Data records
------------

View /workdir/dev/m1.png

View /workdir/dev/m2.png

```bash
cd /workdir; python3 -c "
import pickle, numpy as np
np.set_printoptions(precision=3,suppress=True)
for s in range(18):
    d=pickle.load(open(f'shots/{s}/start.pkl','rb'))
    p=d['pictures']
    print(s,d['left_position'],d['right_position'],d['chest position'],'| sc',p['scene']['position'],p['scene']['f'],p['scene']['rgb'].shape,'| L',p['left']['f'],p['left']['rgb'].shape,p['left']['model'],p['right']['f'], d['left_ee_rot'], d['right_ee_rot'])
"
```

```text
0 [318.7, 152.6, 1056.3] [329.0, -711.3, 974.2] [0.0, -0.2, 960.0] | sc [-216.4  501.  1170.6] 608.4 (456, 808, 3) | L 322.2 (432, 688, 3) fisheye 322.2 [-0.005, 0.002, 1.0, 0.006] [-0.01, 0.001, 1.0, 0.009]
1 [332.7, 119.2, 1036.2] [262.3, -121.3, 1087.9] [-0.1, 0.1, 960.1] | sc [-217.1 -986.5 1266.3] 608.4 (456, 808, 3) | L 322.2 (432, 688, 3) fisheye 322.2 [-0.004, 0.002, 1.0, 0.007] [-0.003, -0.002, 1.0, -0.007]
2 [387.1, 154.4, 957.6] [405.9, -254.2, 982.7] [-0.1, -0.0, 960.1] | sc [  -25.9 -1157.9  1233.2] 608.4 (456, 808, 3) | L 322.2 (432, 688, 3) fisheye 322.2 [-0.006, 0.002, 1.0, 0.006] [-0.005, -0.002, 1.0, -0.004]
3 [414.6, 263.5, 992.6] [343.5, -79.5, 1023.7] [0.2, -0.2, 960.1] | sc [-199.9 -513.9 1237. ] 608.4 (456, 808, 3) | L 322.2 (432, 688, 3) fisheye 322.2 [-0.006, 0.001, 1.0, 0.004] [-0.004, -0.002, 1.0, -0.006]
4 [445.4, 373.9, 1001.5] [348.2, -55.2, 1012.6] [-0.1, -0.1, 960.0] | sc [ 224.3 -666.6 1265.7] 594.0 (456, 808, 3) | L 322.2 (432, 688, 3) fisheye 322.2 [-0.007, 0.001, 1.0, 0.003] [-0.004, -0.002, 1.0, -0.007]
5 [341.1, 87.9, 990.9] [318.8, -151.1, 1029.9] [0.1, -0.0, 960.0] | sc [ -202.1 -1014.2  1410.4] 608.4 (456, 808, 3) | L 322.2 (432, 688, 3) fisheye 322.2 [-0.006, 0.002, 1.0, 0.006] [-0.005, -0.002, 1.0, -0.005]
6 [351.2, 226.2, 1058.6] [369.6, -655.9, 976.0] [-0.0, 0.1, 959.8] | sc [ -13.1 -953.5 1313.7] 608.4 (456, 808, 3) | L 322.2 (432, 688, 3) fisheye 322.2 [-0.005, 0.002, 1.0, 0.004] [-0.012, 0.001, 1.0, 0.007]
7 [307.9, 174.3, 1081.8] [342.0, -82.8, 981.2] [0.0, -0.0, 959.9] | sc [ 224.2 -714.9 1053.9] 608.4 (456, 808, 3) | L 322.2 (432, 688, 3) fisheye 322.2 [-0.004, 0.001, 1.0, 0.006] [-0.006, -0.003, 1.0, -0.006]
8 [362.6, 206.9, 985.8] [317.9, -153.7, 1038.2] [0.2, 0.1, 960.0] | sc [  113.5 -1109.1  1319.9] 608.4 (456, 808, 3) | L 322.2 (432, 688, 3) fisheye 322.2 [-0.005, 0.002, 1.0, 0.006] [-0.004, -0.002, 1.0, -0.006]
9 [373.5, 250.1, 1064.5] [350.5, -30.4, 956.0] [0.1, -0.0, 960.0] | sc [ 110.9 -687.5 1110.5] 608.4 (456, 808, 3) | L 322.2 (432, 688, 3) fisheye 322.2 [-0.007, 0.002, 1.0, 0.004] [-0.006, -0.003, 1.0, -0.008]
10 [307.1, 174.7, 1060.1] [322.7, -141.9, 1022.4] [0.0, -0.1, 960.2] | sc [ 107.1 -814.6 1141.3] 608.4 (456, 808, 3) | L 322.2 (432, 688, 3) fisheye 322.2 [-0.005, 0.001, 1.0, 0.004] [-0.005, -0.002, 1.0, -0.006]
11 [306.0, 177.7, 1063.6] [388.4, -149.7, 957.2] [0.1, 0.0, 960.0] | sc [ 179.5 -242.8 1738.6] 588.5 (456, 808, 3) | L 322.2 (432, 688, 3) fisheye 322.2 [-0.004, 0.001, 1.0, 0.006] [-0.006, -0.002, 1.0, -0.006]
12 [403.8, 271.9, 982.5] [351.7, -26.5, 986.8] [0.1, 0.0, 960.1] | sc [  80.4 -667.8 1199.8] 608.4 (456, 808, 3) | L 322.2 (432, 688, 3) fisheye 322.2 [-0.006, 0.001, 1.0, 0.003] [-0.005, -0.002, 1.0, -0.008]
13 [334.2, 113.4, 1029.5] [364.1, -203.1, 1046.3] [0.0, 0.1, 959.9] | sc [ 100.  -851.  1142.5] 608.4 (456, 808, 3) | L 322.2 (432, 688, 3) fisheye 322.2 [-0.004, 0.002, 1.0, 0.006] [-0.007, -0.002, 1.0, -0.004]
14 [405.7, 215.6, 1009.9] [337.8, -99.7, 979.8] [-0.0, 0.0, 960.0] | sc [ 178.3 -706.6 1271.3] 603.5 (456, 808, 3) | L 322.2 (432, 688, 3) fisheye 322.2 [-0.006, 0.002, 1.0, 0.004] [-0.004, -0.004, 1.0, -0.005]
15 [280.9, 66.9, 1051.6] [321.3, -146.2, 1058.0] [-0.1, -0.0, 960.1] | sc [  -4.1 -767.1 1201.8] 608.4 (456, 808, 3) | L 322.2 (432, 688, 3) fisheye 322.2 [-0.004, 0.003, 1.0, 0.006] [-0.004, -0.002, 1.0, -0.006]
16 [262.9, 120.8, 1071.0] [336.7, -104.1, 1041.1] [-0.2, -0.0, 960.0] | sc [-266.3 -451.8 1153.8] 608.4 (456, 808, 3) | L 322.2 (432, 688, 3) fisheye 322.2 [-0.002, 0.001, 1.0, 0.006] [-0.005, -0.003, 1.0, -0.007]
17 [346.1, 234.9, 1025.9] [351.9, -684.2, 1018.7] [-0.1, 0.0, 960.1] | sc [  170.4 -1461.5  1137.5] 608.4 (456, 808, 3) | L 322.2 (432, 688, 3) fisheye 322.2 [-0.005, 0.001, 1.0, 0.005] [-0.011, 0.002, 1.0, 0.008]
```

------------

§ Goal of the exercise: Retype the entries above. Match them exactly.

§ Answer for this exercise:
View /workdir/dev/m1.png

View /workdir/dev/m2.png

```bash
cd /workdir; python3 -c "
import pickle, numpy as np
np.set_printoptions(precision=3,suppress=True)
for s in range(18):
    d=pickle.load(open(f'shots/{s}/start.pkl','rb'))
    p=d['pictures']
    print(s,d['left_position'],d['right_position'],d['chest position'],'| sc',p['scene']['position'],p['scene']['f'],p['scene']['rgb'].shape,'| L',p['left']['f'],p['left']['rgb'].shape,p['left']['model'],p['right']['f'], d['left_ee_rot'], d['right_ee_rot'])
"
```

```text
0 [318.7, 152.6, 1056.3] [329.0, -711.3, 974.2] [0.0, -0.2, 960.0] | sc [-216.4  501.  1170.6] 608.4 (456, 808, 3) | L 322.2 (432, 688, 3) fisheye 322.2 [-0.005, 0.002, 1.0, 0.006] [-0.01, 0.001, 1.0, 0.009]
1 [332.7, 119.2, 1036.2] [262.3, -121.3, 1087.9] [-0.1, 0.1, 960.1] | sc [-217.1 -986.5 1266.3] 608.4 (456, 808, 3) | L 322.2 (432, 688, 3) fisheye 322.2 [-0.004, 0.002, 1.0, 0.007] [-0.003, -0.002, 1.0, -0.007]
2 [387.1, 154.4, 957.6] [405.9, -254.2, 982.7] [-0.1, -0.0, 960.1] | sc [  -25.9 -1157.9  1233.2] 608.4 (456, 808, 3) | L 322.2 (432, 688, 3) fisheye 322.2 [-0.006, 0.002, 1.0, 0.006] [-0.005, -0.002, 1.0, -0.004]
3 [414.6, 263.5, 992.6] [343.5, -79.5, 1023.7] [0.2, -0.2, 960.1] | sc [-199.9 -513.9 1237. ] 608.4 (456, 808, 3) | L 322.2 (432, 688, 3) fisheye 322.2 [-0.006, 0.001, 1.0, 0.004] [-0.004, -0.002, 1.0, -0.006]
4 [445.4, 373.9, 1001.5] [348.2, -55.2, 1012.6] [-0.1, -0.1, 960.0] | sc [ 224.3 -666.6 1265.7] 594.0 (456, 808, 3) | L 322.2 (432, 688, 3) fisheye 322.2 [-0.007, 0.001, 1.0, 0.003] [-0.004, -0.002, 1.0, -0.007]
5 [341.1, 87.9, 990.9] [318.8, -151.1, 1029.9] [0.1, -0.0, 960.0] | sc [ -202.1 -1014.2  1410.4] 608.4 (456, 808, 3) | L 322.2 (432, 688, 3) fisheye 322.2 [-0.006, 0.002, 1.0, 0.006] [-0.005, -0.002, 1.0, -0.005]
6 [351.2, 226.2, 1058.6] [369.6, -655.9, 976.0] [-0.0, 0.1, 959.8] | sc [ -13.1 -953.5 1313.7] 608.4 (456, 808, 3) | L 322.2 (432, 688, 3) fisheye 322.2 [-0.005, 0.002, 1.0, 0.004] [-0.012, 0.001, 1.0, 0.007]
7 [307.9, 174.3, 1081.8] [342.0, -82.8, 981.2] [0.0, -0.0, 959.9] | sc [ 224.2 -714.9 1053.9] 608.4 (456, 808, 3) | L 322.2 (432, 688, 3) fisheye 322.2 [-0.004, 0.001, 1.0, 0.006] [-0.006, -0.003, 1.0, -0.006]
8 [362.6, 206.9, 985.8] [317.9, -153.7, 1038.2] [0.2, 0.1, 960.0] | sc [  113.5 -1109.1  1319.9] 608.4 (456, 808, 3) | L 322.2 (432, 688, 3) fisheye 322.2 [-0.005, 0.002, 1.0, 0.006] [-0.004, -0.002, 1.0, -0.006]
9 [373.5, 250.1, 1064.5] [350.5, -30.4, 956.0] [0.1, -0.0, 960.0] | sc [ 110.9 -687.5 1110.5] 608.4 (456, 808, 3) | L 322.2 (432, 688, 3) fisheye 322.2 [-0.007, 0.002, 1.0, 0.004] [-0.006, -0.003, 1.0, -0.008]
10 [307.1, 174.7, 1060.1] [322.7, -141.9, 1022.4] [0.0, -0.1, 960.2] | sc [ 107.1 -814.6 1141.3] 608.4 (456, 808, 3) | L 322.2 (432, 688, 3) fisheye 322.2 [-0.005, 0.001, 1.0, 0.004] [-0.005, -0.002, 1.0, -0.006]
11 [306.0, 177.7, 1063.6] [388.4, -149.7, 957.2] [0.1, 0.0, 960.0] | sc [ 179.5 -242.8 1738.6] 588.5 (456, 808, 3) | L 322.2 (432, 688, 3) fisheye 322.2 [-0.004, 0.001, 1.0, 0.006] [-0.006, -0.002, 1.0, -0.006]
12 [403.8, 271.9, 982.5] [351.7, -26.5, 986.8] [0.1, 0.0, 960.1] | sc [  80.4 -667.8 1199.8] 608.4 (456, 808, 3) | L 322.2 (432, 688, 3) fisheye 322.2 [-0.006, 0.001, 1.0, 0.003] [-0.005, -0.002, 1.0, -0.008]
13 [334.2, 113.4, 1029.5] [364.1, -203.1, 1046.3] [0.0, 0.1, 959.9] | sc [ 100.  -851.  1142.5] 608.4 (456, 808, 3) | L 322.2 (432, 688, 3) fisheye 322.2 [-0.004, 0.002, 1.0, 0.006] [-0.007, -0.002, 1.0, -0.004]
14 [405.7, 215.6, 1009.9] [337.8, -99.7, 979.8] [-0.0, 0.0, 960.0] | sc [ 178.3 -706.6 1271.3] 603.5 (456, 808, 3) | L 322.2 (432, 688, 3) fisheye 322.2 [-0.006, 0.002, 1.0, 0.004] [-0.004, -0.004, 1.0, -0.005]
15 [280.9, 66.9, 1051.6] [321.3, -146.2, 1058.0] [-0.1, -0.0, 960.1] | sc [  -4.1 -767.1 1201.8] 608.4 (456, 808, 3) | L 322.2 (432, 688, 3) fisheye 322.2 [-0.004, 0.003, 1.0, 0.006] [-0.004, -0.002, 1.0, -0.006]
16 [262.9, 120.8, 1071.0] [336.7, -104.1, 1041.1] [-0.2, -0.0, 960.0] | sc [-266.3 -451.8 1153.8] 608.4 (456, 808, 3) | L 322.2 (432, 688, 3) fisheye 322.2 [-0.002, 0.001, 1.0, 0.006] [-0.005, -0.003, 1.0, -0.007]
17 [346.1, 234.9, 1025.9] [351.9, -684.2, 1018.7] [-0.1, 0.0, 960.1] | sc [  170.4 -1461.5  1137.5] 608.4 (456, 808, 3) | L 322.2 (432, 688, 3) fisheye 322.2 [-0.005, 0.001, 1.0, 0.005] [-0.011, 0.002, 1.0, 0.008]
```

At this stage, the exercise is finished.